Intro: Custom Vanity
I made a custom vanity for my fiance. I wanted to see if I could make round drawers that swivel out instead of normal drawers that pull straight out. I designed the overall image and shape of the vanity in Fusion 360 and the sections of the drawers and towers in AutoCad. I used a ShopBot CNC to cut all of the pieces out precisely. I had a total of about 100 pieces that needed to be glued together to build up the drawers and towers.
Step 1: Designing
At first, I just wanted to make a vanity that had a lot of tabletop space and drawer space with a large mirror. After mulling this design over I decided I wanted something I've never seen before. I came up with this second design that had a curved top and circular towers for the drawers. I detailed how the drawers worked in this third image. Originally I was going to have the drawers swivel toward the center but the table top didn't come out as large as I wanted so the drawers swivel outward and there is no mirror space. So it turned out more like a desk than a vanity.

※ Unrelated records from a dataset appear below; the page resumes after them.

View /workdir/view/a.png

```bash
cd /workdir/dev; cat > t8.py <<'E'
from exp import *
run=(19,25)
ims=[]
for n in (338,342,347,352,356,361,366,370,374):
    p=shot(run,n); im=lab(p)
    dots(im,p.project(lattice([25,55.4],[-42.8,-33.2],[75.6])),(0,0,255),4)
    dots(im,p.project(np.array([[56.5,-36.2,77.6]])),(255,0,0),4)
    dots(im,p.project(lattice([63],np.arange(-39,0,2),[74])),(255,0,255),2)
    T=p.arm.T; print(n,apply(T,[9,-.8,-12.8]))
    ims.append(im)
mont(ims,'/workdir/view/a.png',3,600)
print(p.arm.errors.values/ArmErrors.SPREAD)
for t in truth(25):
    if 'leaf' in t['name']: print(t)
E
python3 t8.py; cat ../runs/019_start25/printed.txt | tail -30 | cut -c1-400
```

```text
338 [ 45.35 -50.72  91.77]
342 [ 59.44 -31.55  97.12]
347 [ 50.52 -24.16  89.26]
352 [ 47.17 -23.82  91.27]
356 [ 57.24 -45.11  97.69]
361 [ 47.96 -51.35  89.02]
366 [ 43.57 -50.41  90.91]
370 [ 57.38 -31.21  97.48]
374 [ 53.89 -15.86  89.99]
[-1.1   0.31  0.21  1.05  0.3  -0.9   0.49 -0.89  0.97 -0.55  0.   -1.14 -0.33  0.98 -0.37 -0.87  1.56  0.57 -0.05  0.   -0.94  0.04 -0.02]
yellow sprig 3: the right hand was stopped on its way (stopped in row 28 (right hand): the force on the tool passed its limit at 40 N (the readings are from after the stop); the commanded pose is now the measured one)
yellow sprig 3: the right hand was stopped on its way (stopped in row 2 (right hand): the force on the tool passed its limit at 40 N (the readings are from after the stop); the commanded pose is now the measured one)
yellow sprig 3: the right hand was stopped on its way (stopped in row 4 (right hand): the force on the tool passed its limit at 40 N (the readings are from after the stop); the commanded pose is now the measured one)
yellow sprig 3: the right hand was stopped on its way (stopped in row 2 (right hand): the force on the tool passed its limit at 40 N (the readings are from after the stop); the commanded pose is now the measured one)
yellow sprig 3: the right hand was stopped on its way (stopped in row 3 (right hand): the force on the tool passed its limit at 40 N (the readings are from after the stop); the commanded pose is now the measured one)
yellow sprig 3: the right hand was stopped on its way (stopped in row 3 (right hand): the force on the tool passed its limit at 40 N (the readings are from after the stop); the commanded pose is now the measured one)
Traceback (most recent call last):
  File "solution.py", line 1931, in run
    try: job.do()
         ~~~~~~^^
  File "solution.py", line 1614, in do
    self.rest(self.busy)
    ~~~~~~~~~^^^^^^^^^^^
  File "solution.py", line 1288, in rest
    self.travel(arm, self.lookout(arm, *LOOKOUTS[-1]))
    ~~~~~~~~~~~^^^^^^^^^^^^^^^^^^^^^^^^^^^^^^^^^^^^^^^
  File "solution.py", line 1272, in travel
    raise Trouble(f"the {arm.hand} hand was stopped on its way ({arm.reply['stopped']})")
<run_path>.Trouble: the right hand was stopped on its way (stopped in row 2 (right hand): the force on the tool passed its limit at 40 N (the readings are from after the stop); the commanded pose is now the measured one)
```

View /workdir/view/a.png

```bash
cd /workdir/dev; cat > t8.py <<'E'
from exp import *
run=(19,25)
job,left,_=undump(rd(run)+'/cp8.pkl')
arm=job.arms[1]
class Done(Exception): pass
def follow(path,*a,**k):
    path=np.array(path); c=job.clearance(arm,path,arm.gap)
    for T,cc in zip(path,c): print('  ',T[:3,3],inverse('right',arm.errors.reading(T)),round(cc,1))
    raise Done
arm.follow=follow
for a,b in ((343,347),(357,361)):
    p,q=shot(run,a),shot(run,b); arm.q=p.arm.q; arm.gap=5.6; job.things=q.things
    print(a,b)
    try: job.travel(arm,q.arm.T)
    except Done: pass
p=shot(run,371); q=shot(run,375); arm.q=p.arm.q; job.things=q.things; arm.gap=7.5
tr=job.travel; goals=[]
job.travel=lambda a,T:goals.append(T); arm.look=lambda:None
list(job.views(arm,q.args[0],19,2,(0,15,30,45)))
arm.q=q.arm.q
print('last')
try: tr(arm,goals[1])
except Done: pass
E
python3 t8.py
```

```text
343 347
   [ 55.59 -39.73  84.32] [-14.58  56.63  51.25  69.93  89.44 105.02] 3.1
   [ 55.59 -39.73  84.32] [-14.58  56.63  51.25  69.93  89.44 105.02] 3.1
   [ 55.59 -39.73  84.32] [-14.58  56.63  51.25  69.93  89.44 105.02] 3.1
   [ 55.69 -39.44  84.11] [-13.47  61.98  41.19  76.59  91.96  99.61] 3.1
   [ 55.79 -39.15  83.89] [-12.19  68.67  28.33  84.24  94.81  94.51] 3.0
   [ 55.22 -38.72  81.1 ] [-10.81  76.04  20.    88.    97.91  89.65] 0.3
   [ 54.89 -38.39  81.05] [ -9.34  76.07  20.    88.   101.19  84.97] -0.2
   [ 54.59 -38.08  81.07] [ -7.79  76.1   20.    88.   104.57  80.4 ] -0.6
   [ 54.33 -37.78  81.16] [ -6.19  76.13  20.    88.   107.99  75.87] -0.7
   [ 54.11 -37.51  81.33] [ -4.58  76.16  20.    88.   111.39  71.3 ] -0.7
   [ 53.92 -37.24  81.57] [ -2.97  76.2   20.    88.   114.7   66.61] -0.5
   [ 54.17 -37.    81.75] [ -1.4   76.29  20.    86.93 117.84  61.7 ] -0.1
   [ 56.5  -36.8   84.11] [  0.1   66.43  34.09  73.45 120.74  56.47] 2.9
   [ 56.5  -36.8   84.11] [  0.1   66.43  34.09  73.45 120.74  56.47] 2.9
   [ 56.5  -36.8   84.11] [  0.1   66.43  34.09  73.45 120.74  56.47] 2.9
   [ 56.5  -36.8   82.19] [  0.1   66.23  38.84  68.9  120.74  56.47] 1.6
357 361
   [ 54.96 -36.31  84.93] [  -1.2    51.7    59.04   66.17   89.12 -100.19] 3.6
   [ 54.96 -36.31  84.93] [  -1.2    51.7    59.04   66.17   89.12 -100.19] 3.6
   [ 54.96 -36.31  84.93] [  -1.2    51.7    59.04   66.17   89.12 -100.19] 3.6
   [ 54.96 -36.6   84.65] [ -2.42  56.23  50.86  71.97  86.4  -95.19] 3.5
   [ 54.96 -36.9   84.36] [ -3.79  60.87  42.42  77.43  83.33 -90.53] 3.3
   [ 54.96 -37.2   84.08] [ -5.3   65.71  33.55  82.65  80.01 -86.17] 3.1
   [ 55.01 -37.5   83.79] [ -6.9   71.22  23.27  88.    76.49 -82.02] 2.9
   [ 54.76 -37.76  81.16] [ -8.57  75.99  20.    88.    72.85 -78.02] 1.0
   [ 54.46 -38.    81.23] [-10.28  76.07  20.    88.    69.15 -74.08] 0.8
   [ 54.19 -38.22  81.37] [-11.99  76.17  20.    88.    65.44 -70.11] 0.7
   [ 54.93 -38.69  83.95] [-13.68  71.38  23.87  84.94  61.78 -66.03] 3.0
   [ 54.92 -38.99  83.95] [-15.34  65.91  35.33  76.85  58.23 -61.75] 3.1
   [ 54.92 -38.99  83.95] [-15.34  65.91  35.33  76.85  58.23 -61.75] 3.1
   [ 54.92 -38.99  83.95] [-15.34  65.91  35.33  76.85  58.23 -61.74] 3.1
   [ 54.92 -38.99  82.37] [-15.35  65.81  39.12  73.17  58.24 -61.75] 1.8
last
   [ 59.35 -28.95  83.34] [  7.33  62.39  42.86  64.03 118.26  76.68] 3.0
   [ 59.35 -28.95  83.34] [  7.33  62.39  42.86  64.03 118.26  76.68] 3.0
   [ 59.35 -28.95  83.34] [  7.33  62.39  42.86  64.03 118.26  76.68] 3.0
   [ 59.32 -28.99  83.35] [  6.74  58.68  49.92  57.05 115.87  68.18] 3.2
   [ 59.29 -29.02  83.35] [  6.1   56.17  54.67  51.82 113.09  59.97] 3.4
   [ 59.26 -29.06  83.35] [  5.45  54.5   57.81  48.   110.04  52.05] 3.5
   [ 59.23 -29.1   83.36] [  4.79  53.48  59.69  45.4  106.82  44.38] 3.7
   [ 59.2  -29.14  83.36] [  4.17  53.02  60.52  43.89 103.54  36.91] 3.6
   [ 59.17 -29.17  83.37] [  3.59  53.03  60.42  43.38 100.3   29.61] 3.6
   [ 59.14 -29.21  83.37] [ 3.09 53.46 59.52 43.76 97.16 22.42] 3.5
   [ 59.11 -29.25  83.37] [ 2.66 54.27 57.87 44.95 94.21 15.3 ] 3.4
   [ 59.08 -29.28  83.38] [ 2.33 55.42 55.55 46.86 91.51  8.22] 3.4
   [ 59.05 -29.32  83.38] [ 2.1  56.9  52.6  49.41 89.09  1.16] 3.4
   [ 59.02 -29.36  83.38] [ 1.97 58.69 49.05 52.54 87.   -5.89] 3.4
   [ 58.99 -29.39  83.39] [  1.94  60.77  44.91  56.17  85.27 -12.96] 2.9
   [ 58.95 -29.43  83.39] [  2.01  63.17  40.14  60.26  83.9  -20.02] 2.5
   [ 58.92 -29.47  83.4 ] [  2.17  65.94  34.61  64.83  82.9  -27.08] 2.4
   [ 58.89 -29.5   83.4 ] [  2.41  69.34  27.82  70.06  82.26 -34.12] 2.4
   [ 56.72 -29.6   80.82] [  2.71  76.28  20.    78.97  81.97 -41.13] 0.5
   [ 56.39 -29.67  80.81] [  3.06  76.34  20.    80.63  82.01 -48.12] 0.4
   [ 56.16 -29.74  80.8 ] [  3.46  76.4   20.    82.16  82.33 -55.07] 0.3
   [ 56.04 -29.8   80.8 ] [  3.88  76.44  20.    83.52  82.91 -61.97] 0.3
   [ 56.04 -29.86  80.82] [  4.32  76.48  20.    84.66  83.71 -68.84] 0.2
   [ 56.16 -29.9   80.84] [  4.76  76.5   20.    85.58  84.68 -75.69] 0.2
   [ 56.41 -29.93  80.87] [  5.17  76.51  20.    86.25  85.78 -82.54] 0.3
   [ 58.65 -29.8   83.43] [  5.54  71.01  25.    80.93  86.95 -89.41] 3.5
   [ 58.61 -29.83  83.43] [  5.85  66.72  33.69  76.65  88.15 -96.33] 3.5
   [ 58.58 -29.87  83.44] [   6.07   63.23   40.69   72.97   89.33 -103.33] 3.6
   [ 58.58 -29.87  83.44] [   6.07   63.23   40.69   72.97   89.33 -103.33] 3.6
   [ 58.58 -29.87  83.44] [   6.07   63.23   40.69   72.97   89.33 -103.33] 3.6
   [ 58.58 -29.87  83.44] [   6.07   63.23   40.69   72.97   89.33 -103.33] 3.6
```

I've included the AutoCad and Fusion 360 files for reference.
Step 2: Drafting and CNC
Our ShopBot CNC is only 4'x8' so I ripped each down to 4'x5'. I drafted the sections of the towers/drawers, tabletop contour, and the holes for the legs and brass rod in AutoCad to ensure everything sat in the right place and brought it over to VCarve to make the tool paths for the CNC.
There were two ring sections, one was split 90 degrees from the other, so each drawer has 4 layers with the seem on the sides and 3 layers with the seam on the front and back. This alternated the seam, preventing a large seam going from top to bottom, making the drawer stronger.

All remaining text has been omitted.